Cannabis rescheduling. President Trump’s executive order to expedite marijuana rescheduling is a wildcard. If cannabis moves to Schedule III, it opens banking access, potentially unlocks interstate commerce, and could trigger a flood of institutional capital into the space.
The Bottom Line on THC Beverages
Joseph Kennedy didn’t predict that Prohibition would end. He analyzed the trend—political, economic, and cultural—and positioned himself ahead of the shift. He used relationships, capital, and timing to secure exclusive distribution rights in a market that was about to explode with demand.
The hemp THC beverage market in 2026 has a remarkably similar setup. You have a vice product with massive latent demand.
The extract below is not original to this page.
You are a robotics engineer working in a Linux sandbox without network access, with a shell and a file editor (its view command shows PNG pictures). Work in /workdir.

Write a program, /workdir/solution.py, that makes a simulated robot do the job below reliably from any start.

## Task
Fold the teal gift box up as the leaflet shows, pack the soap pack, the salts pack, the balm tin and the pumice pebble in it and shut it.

You have a generational consumer shift that’s structural, not cyclical. You have an incumbent industry (alcohol) in measurable decline. You have a regulatory environment that’s hostile but faces enormous economic and political pressure to evolve. And you have a private market where the barriers to entry—capital access, distribution relationships, regulatory navigation—create competitive moats for early movers.
We’re not predicting anything. That’s not what we do. But the trends are right there in the data, and they’re pointing in one direction.
The only question is whether you’re reading them.
MarketCrystal provides trend analysis for informational purposes only. This is not financial advice. Cannabis and hemp markets are subject to significant regulatory risk. Private investments are illiquid and carry substantial risk of loss. Always do your own research and consult qualified financial and legal advisors before making investment decisions. Past trends do not guarantee future results.